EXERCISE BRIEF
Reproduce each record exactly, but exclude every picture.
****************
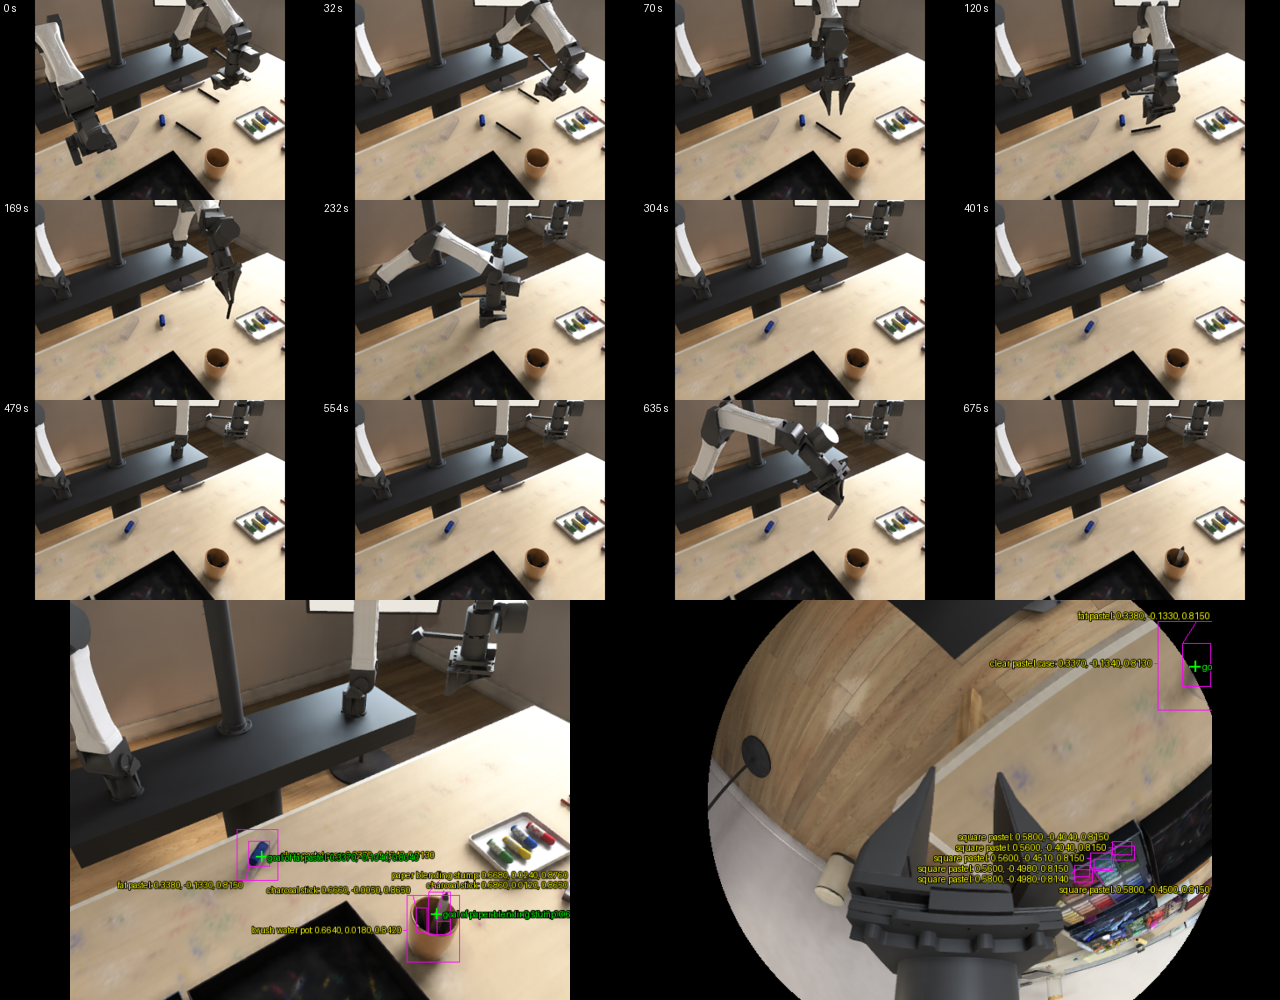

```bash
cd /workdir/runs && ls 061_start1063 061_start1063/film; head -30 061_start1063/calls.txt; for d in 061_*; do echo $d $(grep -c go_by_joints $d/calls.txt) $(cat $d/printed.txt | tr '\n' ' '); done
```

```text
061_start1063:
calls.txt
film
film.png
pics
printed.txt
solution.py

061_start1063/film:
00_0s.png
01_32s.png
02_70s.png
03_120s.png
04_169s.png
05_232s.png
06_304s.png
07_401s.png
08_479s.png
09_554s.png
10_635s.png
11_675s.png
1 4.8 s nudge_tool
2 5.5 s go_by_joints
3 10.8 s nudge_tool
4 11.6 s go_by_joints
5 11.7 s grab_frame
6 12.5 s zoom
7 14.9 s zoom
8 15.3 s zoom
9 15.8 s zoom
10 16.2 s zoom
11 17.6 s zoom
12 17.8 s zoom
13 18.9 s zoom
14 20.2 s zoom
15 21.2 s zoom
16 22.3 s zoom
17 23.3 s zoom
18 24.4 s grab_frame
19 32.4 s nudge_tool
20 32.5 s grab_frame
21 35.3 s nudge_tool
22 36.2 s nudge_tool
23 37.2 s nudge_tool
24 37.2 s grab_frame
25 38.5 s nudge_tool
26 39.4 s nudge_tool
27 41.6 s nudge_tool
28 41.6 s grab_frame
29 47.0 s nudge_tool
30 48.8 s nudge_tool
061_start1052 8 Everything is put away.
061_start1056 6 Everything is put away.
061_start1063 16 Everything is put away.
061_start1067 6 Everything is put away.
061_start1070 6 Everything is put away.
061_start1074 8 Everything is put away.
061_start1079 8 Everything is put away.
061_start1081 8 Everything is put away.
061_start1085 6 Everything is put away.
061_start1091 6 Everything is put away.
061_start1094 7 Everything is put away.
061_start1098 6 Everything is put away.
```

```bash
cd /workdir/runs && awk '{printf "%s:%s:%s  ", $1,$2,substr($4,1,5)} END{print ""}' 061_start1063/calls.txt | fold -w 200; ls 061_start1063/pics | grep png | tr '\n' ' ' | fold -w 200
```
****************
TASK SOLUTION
```bash
cd /workdir/runs && ls 061_start1063 061_start1063/film; head -30 061_start1063/calls.txt; for d in 061_*; do echo $d $(grep -c go_by_joints $d/calls.txt) $(cat $d/printed.txt | tr '\n' ' '); done
```

```text
061_start1063:
calls.txt
film
film.png
pics
printed.txt
solution.py

061_start1063/film:
00_0s.png
01_32s.png
02_70s.png
03_120s.png
04_169s.png
05_232s.png
06_304s.png
07_401s.png
08_479s.png
09_554s.png
10_635s.png
11_675s.png
1 4.8 s nudge_tool
2 5.5 s go_by_joints
3 10.8 s nudge_tool
4 11.6 s go_by_joints
5 11.7 s grab_frame
6 12.5 s zoom
7 14.9 s zoom
8 15.3 s zoom
9 15.8 s zoom
10 16.2 s zoom
11 17.6 s zoom
12 17.8 s zoom
13 18.9 s zoom
14 20.2 s zoom
15 21.2 s zoom
16 22.3 s zoom
17 23.3 s zoom
18 24.4 s grab_frame
19 32.4 s nudge_tool
20 32.5 s grab_frame
21 35.3 s nudge_tool
22 36.2 s nudge_tool
23 37.2 s nudge_tool
24 37.2 s grab_frame
25 38.5 s nudge_tool
26 39.4 s nudge_tool
27 41.6 s nudge_tool
28 41.6 s grab_frame
29 47.0 s nudge_tool
30 48.8 s nudge_tool
061_start1052 8 Everything is put away.
061_start1056 6 Everything is put away.
061_start1063 16 Everything is put away.
061_start1067 6 Everything is put away.
061_start1070 6 Everything is put away.
061_start1074 8 Everything is put away.
061_start1079 8 Everything is put away.
061_start1081 8 Everything is put away.
061_start1085 6 Everything is put away.
061_start1091 6 Everything is put away.
061_start1094 7 Everything is put away.
061_start1098 6 Everything is put away.
```

```bash
cd /workdir/runs && awk '{printf "%s:%s:%s  ", $1,$2,substr($4,1,5)} END{print ""}' 061_start1063/calls.txt | fold -w 200; ls 061_start1063/pics | grep png | tr '\n' ' ' | fold -w 200
```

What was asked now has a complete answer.